Lousy, good-for-nothing terrorists. As if it isn’t enough that al Qaida – or groups… Lousy, good-for-nothing terrorists. As if it isn’t enough that al Qaida – or groups strikingly similar to al Qaida in their obsessive jihadi-ness – do annoying stuff like blow up train stations and fly airplanes into buildings, they’ve now decided to hit us where it hurts: in our horror movies.
This was a hypothesis I read in The New York Times Sunday Styles section – their motto being “Look at these rich, rich, socially connected people who are getting married. Envy them! Envy!” – the argument being that horror movies are a sort of a Rorschach test for the national unconscious and this test is coming up positive for terrorist influences.
Seriously, let’s look at the evidence we have before us. Horror movies, as everyone is aware of, are a cyclical thing. Certain themes tend to dominate at particular times. What this theory is suggesting is that the monster that dominates the box office is the monster that represents the national fear.
The vampire, always my favorite, enjoyed a brief blood-soaked reign in the late ’80s/early ’90s. “The Lost Boys,” “Interview With the Vampire” and “Bram Stoker’s Dracula” were all moderately successful movies at the time that featured the blood-sucking undead. Perhaps there were other horror films at the time – probably dreary sequels with terrible one-liners and half naked teenagers that didn’t feature vampires – but the undead were enjoying a moment in the pop culture spotlight. And why was that?
Look at what Americans were afraid of and obsessed by – occasionally at the same time – in the late ’80s/early ’90s. AIDS, a blood borne and incurable virus that was striking the young and turning sex into death, was raging uncontrolled in this time period, still stigmatized as a gay disease and still viewed as a death sentence capable of turning a young and healthy body into a crippled and diseased one. Androgyny was falling off Calvin Klein billboards to appear in malls, transforming the hearts and minds of the American youth.
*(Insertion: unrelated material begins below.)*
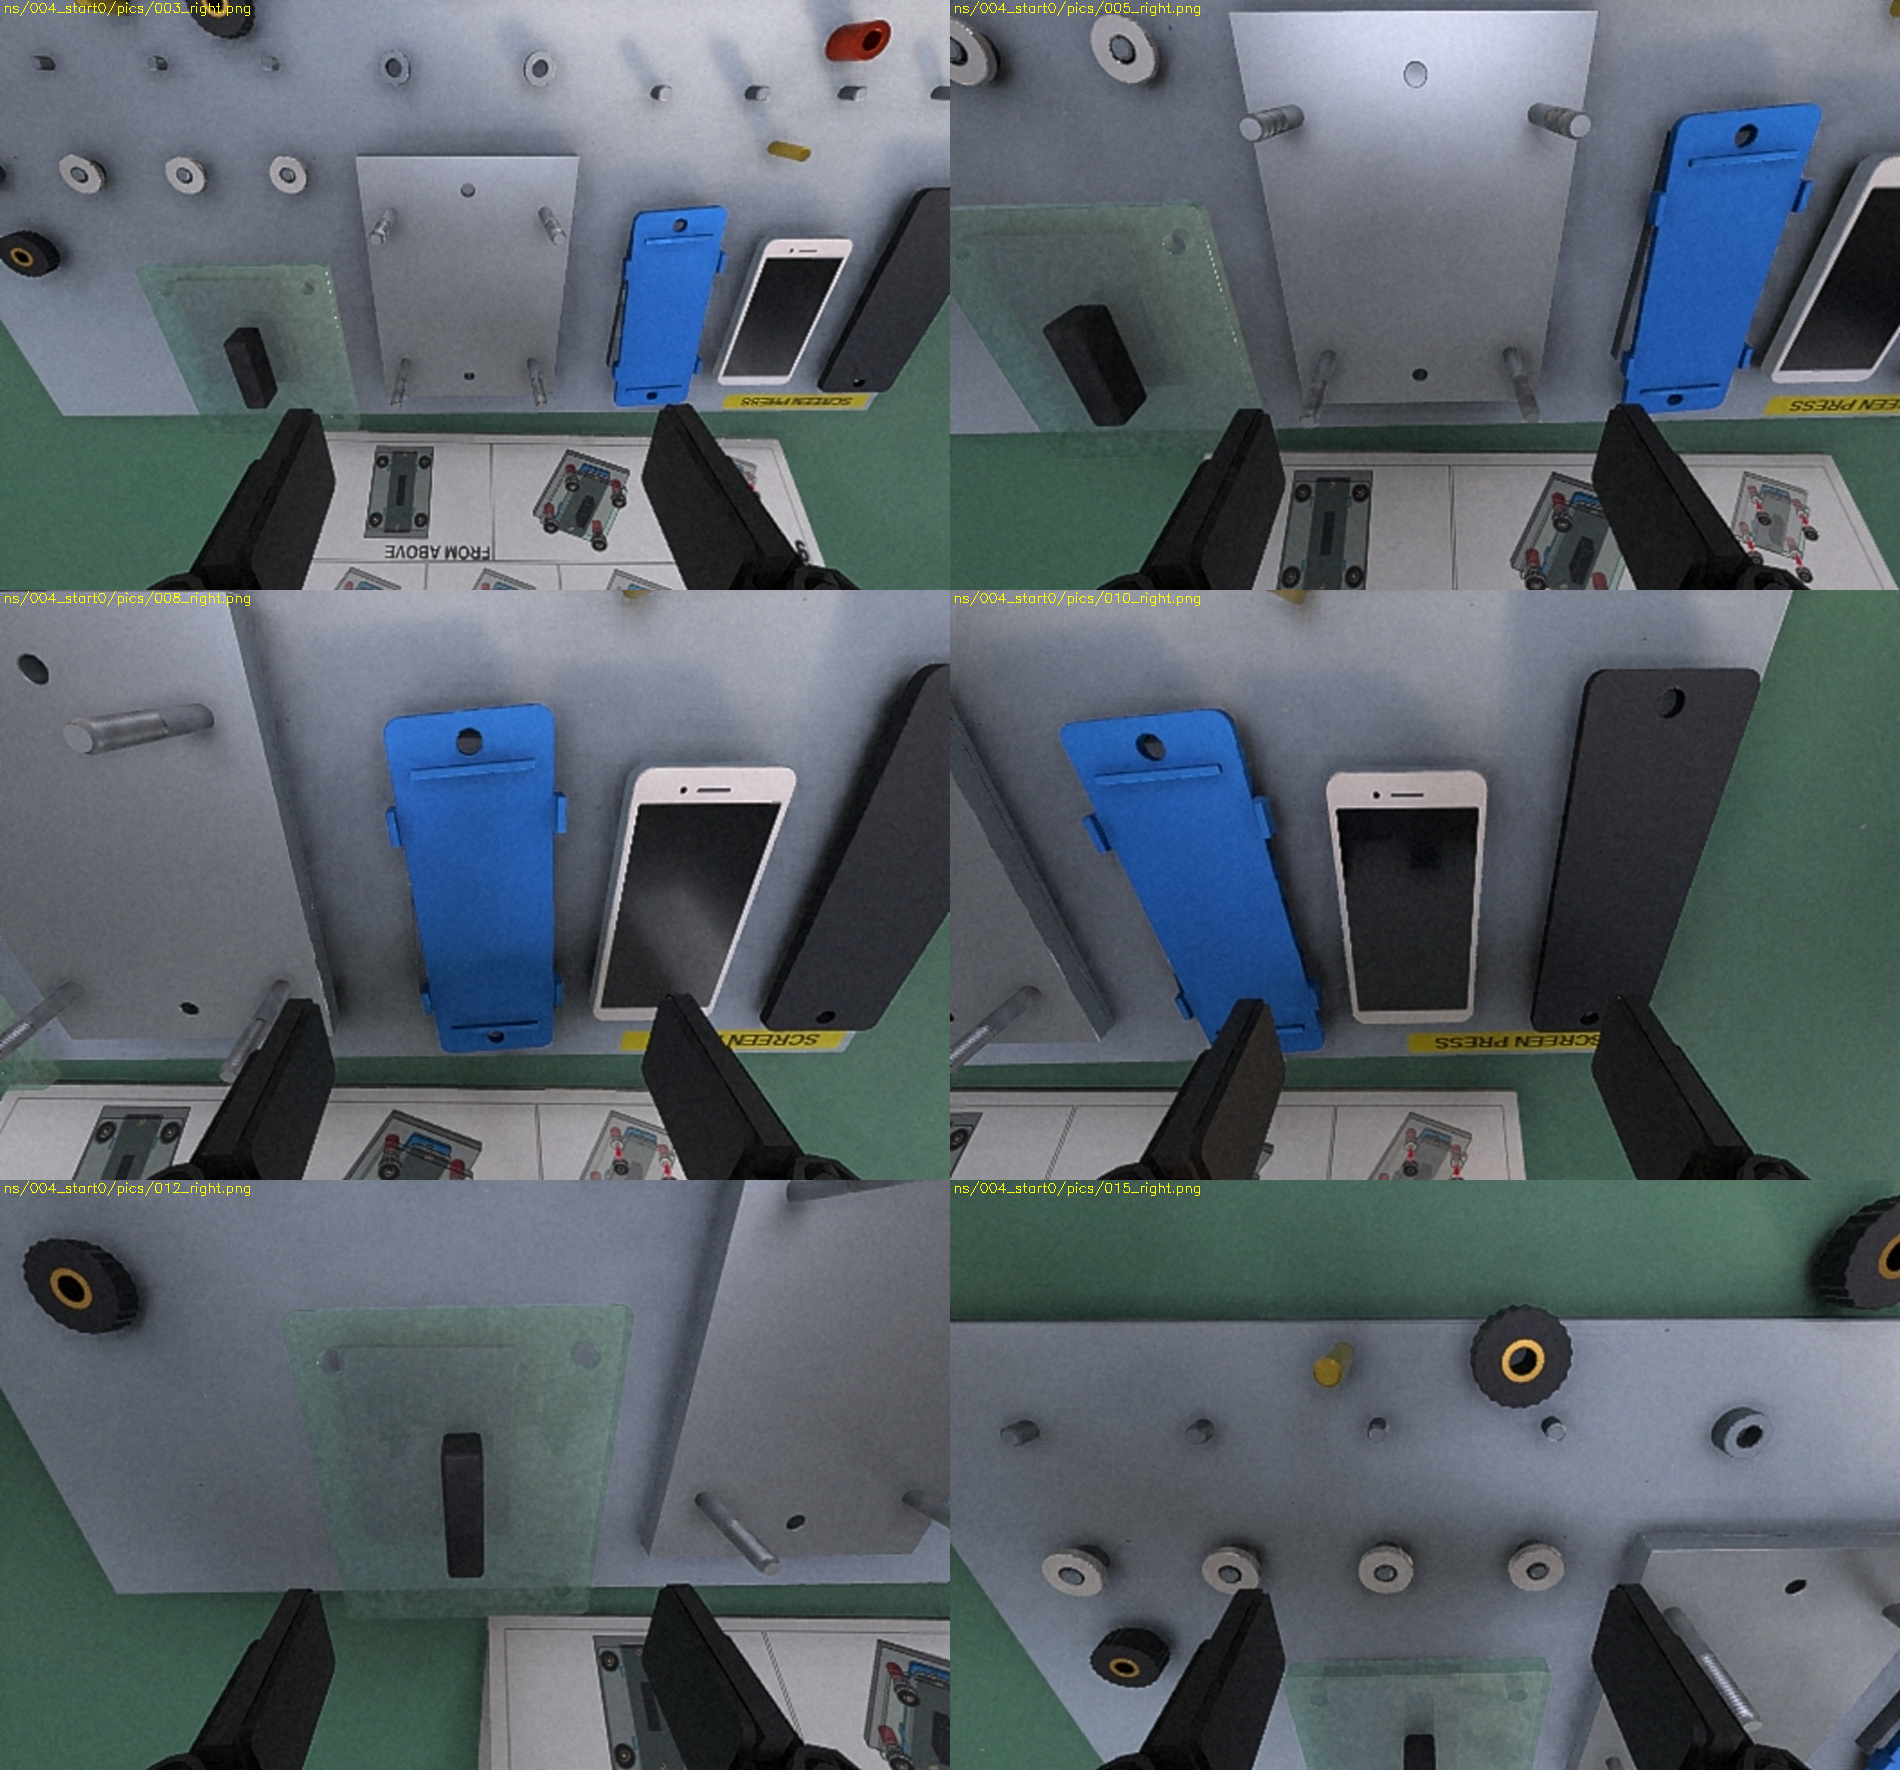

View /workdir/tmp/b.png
And finally the combined 12 years of two Republican regimes had produced an angry alternative generation that demanded a different sort of lifestyle than that of the noxious money- and cocaine-addled yuppies of the ’80s.
The vampire boom had to happen because the vampire image – bloodsucking, overtly sexual, frequently homoerotic and decadent in a decidedly non-bourgeois manner – dovetailed perfectly with that period in time. It’s just like the big werewolf movie boom of the eighties. Everyone then was obsessed with money – greed was legendarily good – and yet everyone felt bad about being greedy. “Voila,” “An American Werewolf in London,” the underrated “Teen Wolf” franchise and the deservedly ignored “Howling” series were all movies that said it was OK to be a bad guy, that becoming a manimal wasn’t the worst thing that could happen to someone. The ’80s were a time when no one felt comfortable with what they were doing, so a monster that lived in a constant state of duality was born, one part good human, one part raging id that did whatever it needed to, no matter what the circumstances. Even barbarians at the gate want to feel understood.
Terrorism is what we worry about nowadays, though, the exterior threat instead of the interior. No one cares about AIDS – Bill Gates will come up with a vaccine, right? – and no one even thinks he should feel bad about being greedy, so what do we worry about? We worry about terrorists. And that’s why we have zombie movies.
Zombies, as the article pointed out, are the ultimate stand-in for terrorism because they do not signal that the system is under attack, they symbolize that the system has been destroyed. If you call the police, there is no response. The police can become the zombies. The ability to survive the zombie lies mostly in how many boards one can use to reinforce the doors of the house in which one is making a last, desperate stand. Zombies are fear and, as such, are a lovely stand-in for the forces that menace our society.
What is one to make, however, of the new reoccurring theme in horror films? I’m speaking of the terrifying image of the ghost child, an adversary frequently spooking audiences in American remakes of J-horror films. Is the scary kid just an imported image and, as such, unworthy of debate? Or is it that American audiences have keyed into the dead child as a different sort of metaphor?
In Symbolism 101, ghosts are frequently found to be a symbol of history and, especially in the case of a child ghost, a history that has never been addressed. These ghost children, with their wide eyes and ominous silences, seem to speak directly to an America that has been having problems with history lately. As wars go poorly and foreign policy fails, the flickering image of the ghost child suggests that things never stay as deeply buried as one might wish and the past is always waiting to recommence.